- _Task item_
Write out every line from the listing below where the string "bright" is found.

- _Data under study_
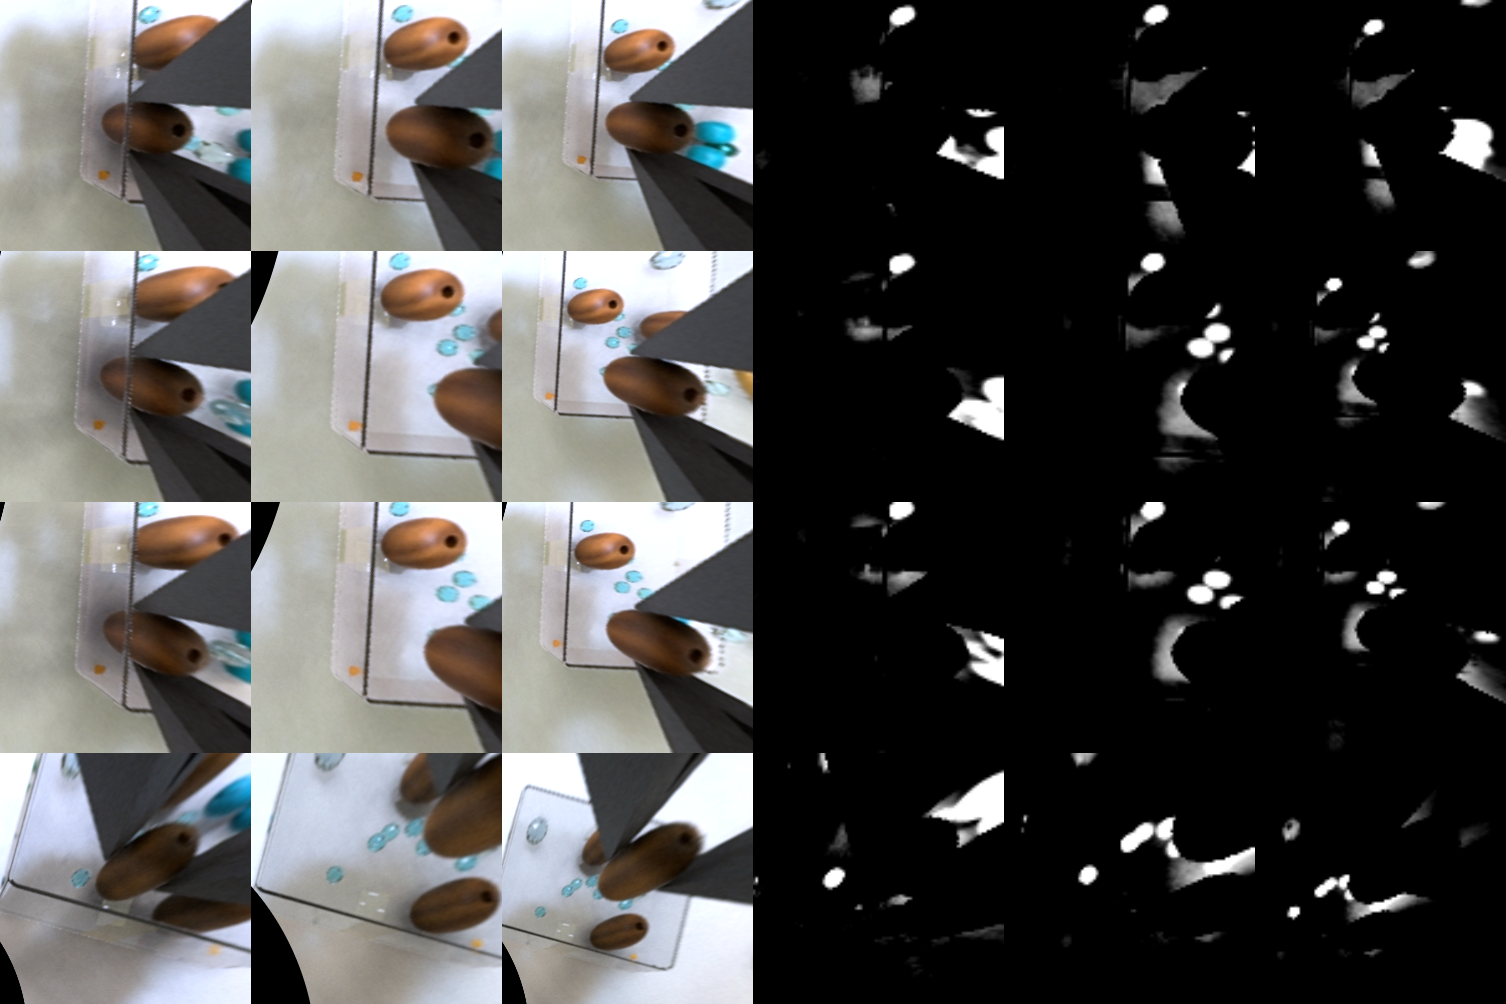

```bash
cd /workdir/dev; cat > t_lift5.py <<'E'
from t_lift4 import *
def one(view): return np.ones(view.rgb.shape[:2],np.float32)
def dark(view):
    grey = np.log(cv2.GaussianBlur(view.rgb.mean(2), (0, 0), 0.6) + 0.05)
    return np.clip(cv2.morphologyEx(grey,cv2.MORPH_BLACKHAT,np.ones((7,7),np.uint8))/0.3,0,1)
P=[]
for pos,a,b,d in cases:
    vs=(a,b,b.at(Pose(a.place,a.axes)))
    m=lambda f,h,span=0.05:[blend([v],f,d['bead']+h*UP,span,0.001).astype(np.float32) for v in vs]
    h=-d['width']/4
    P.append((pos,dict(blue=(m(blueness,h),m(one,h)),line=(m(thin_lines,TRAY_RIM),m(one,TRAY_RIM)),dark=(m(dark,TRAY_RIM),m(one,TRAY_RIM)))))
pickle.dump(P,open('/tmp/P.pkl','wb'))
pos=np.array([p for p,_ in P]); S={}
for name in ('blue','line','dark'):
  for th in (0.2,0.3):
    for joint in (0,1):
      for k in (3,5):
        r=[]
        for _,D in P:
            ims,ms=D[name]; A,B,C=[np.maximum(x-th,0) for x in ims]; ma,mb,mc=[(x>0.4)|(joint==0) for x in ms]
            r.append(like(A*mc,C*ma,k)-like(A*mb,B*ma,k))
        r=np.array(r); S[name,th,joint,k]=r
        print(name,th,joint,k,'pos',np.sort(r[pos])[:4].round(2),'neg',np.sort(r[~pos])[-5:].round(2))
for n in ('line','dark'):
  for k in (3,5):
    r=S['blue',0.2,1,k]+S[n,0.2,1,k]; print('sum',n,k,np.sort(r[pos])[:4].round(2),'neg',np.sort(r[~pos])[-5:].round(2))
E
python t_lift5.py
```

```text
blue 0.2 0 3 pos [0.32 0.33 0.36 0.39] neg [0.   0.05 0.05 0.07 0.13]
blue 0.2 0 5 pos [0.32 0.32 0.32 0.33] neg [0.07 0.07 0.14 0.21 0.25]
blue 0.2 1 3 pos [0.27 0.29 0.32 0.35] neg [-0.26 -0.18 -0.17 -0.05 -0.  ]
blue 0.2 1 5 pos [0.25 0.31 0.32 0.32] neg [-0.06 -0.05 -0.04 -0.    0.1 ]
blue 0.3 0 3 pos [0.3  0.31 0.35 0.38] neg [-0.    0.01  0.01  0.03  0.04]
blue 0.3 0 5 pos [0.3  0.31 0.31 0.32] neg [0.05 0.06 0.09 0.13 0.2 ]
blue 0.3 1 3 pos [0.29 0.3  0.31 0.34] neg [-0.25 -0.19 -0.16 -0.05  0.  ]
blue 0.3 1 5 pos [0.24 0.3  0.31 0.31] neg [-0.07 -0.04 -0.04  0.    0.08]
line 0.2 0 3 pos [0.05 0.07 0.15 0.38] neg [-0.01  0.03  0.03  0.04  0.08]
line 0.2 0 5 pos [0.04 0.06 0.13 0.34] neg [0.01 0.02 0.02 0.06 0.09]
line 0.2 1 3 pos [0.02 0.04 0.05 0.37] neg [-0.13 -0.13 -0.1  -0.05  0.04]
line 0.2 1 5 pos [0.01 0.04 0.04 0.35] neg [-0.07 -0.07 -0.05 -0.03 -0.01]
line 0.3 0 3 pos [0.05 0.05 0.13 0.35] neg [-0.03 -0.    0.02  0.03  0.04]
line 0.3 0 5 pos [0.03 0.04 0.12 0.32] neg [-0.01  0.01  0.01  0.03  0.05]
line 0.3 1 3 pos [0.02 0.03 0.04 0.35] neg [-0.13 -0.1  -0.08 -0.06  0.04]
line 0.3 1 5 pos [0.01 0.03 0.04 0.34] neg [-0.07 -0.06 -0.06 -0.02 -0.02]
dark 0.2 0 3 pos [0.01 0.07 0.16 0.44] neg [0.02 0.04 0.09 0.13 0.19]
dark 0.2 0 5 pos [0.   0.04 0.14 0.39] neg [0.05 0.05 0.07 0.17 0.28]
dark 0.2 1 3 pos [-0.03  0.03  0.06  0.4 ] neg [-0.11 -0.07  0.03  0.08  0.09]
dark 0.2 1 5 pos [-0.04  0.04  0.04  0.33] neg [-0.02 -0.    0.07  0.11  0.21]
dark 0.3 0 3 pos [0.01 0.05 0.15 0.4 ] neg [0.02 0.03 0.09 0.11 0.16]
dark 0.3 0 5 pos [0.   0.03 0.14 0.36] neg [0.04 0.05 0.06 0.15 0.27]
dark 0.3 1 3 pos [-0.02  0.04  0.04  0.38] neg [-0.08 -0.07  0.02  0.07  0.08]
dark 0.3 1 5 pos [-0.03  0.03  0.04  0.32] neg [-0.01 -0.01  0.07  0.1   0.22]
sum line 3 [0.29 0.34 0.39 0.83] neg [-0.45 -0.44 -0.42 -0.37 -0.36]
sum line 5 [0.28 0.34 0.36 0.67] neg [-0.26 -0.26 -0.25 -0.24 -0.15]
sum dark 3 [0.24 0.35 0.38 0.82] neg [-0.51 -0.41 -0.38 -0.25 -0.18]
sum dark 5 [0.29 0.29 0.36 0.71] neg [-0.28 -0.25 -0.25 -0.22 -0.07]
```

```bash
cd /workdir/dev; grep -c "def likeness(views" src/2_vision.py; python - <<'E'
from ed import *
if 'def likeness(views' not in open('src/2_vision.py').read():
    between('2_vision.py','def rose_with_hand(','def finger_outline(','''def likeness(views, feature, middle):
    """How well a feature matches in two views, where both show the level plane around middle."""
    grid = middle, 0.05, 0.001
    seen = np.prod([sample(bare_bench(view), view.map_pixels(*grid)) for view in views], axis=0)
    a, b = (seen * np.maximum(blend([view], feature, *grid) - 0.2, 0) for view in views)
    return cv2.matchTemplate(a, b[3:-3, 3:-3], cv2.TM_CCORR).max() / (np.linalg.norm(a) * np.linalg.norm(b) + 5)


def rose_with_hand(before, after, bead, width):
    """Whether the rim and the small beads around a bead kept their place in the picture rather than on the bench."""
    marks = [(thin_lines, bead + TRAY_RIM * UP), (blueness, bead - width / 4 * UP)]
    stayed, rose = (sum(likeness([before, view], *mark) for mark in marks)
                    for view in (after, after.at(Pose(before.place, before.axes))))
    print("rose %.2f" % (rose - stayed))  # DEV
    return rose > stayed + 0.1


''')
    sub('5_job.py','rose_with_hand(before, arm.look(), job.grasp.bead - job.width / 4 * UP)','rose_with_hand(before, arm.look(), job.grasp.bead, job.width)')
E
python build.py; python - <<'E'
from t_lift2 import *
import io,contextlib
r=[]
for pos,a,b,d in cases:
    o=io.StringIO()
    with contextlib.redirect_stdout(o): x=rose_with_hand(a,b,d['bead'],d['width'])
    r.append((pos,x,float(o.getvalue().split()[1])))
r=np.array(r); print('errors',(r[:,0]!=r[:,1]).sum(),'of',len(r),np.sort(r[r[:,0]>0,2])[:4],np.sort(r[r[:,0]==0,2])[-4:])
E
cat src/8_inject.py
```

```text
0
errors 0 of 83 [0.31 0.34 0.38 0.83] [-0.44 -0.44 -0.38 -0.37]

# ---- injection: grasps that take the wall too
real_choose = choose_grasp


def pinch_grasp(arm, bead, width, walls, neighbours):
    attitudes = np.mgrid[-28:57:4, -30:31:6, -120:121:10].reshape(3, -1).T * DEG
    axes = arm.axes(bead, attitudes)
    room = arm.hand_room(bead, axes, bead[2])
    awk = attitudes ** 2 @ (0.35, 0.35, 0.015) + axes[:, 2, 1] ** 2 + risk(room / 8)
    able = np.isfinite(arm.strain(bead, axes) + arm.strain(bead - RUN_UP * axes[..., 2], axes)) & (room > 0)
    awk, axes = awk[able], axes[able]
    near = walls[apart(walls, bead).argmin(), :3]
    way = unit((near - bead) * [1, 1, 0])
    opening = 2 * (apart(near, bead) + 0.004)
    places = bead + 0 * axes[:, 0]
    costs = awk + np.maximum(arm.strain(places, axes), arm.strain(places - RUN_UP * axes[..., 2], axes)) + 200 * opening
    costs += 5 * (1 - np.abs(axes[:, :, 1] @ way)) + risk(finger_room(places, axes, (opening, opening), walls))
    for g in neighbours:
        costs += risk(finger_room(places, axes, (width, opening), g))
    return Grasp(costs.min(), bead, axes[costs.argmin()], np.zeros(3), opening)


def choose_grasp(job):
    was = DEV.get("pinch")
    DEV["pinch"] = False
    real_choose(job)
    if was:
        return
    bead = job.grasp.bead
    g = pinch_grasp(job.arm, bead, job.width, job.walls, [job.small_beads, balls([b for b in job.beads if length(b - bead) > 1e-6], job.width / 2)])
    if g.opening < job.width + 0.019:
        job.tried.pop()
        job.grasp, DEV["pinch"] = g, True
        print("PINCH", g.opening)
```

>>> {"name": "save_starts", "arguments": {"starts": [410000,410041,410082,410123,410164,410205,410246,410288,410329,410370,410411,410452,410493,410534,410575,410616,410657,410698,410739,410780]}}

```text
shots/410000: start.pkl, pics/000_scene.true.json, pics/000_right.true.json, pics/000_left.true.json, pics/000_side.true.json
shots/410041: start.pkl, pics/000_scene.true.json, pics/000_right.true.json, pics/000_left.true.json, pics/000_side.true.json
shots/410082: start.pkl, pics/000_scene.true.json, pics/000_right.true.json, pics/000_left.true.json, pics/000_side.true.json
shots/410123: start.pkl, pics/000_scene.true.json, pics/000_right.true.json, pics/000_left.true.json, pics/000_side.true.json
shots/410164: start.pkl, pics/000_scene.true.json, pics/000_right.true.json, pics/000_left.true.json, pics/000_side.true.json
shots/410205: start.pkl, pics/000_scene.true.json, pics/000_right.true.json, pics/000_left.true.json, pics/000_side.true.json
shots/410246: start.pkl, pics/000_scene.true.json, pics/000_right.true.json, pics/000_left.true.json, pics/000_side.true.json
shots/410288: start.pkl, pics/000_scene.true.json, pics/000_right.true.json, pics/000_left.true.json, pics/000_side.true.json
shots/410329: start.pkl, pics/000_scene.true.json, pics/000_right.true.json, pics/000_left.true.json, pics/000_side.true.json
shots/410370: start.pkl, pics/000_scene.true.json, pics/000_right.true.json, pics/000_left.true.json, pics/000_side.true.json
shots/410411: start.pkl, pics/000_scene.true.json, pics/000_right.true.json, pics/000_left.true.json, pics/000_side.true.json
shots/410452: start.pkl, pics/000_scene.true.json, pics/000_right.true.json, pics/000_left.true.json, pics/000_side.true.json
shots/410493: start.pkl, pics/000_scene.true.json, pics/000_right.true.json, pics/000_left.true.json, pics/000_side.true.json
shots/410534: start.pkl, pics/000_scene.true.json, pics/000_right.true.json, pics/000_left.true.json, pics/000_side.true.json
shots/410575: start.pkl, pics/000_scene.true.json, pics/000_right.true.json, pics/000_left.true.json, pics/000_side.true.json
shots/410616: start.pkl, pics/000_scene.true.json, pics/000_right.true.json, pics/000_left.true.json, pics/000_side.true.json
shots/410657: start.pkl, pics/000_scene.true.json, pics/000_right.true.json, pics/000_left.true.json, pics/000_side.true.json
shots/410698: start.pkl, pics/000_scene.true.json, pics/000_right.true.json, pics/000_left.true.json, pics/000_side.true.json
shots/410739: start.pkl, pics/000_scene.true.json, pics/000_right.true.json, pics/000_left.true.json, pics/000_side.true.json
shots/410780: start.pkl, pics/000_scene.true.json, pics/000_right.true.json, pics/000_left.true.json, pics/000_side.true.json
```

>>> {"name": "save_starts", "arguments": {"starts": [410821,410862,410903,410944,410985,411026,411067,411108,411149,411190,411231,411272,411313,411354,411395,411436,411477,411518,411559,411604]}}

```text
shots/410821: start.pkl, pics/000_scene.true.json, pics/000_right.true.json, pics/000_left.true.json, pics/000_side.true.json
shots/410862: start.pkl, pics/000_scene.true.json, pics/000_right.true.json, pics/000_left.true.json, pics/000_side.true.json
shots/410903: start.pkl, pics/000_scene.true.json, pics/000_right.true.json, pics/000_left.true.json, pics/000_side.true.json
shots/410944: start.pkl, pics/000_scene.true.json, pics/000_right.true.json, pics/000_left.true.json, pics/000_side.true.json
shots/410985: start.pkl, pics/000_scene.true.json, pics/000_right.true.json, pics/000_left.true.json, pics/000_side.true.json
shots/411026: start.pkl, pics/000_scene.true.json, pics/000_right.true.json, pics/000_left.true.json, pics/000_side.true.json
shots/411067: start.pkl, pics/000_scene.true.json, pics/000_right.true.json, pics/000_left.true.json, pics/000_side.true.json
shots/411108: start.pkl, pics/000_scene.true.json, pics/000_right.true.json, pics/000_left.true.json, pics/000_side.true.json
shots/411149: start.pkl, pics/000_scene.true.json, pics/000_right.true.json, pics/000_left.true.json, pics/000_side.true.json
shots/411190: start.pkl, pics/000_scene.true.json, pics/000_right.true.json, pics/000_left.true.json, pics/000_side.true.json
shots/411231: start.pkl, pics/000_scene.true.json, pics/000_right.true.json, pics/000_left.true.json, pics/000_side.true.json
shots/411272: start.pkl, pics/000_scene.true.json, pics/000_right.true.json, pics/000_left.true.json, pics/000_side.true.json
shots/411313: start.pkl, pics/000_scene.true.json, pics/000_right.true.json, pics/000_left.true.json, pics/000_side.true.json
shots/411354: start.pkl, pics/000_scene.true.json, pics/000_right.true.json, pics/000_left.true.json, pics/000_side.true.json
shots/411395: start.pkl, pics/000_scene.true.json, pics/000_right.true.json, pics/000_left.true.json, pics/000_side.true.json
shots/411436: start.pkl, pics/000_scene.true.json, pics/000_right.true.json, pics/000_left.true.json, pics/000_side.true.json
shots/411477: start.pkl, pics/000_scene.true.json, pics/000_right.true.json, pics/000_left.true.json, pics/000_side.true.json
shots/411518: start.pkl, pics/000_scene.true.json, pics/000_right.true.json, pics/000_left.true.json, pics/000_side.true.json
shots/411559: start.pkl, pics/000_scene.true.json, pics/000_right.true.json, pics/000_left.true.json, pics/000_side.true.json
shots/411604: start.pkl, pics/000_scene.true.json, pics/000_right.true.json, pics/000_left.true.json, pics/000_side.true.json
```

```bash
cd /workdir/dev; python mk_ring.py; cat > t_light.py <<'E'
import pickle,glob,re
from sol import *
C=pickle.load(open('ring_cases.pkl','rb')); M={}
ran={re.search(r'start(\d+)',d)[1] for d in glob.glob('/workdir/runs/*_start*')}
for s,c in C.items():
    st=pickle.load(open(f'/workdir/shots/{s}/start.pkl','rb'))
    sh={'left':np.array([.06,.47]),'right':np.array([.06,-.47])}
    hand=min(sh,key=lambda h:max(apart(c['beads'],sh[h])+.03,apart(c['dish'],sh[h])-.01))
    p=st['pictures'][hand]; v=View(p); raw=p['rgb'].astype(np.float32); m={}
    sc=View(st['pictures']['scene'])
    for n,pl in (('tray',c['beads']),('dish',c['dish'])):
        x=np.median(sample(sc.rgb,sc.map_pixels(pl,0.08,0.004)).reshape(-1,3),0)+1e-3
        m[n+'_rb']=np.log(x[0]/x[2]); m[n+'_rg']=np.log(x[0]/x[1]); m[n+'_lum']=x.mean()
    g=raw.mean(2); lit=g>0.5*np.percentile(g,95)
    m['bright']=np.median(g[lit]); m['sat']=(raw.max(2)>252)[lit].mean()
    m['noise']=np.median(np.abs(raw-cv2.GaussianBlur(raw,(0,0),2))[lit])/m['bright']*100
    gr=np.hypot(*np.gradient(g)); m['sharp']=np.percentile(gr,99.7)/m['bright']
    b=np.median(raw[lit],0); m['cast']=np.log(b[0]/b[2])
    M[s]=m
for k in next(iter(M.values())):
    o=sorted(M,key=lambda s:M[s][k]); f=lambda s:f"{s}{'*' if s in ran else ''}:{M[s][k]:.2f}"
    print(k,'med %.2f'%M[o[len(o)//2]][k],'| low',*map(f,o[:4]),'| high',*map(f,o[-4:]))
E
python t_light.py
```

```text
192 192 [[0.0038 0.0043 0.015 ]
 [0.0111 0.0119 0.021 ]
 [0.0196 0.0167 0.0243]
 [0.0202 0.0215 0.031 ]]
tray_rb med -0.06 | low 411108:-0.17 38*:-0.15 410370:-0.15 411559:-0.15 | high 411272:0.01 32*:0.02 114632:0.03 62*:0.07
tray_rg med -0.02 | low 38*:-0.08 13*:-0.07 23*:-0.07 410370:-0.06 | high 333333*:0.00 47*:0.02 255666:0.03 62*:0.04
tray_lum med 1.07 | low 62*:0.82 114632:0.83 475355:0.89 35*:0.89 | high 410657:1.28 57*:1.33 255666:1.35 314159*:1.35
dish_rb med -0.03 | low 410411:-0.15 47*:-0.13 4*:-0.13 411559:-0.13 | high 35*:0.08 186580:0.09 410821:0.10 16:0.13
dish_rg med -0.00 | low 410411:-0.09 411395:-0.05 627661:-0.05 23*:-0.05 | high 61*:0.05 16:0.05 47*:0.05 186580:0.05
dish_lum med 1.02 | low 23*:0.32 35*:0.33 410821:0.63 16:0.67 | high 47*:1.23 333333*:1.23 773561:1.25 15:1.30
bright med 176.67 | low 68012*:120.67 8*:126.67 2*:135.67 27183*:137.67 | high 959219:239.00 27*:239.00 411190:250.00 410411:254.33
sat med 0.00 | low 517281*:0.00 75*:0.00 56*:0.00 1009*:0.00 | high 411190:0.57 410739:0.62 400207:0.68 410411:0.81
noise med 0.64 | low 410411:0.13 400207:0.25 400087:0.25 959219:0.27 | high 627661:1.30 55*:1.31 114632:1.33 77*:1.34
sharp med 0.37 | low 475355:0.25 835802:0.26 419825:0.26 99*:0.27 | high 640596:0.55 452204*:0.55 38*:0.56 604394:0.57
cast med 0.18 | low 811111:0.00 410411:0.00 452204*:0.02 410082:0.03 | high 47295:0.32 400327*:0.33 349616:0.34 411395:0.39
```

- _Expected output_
    m['bright']=np.median(g[lit]); m['sat']=(raw.max(2)>252)[lit].mean()
    m['noise']=np.median(np.abs(raw-cv2.GaussianBlur(raw,(0,0),2))[lit])/m['bright']*100
    gr=np.hypot(*np.gradient(g)); m['sharp']=np.percentile(gr,99.7)/m['bright']
bright med 176.67 | low 68012*:120.67 8*:126.67 2*:135.67 27183*:137.67 | high 959219:239.00 27*:239.00 411190:250.00 410411:254.33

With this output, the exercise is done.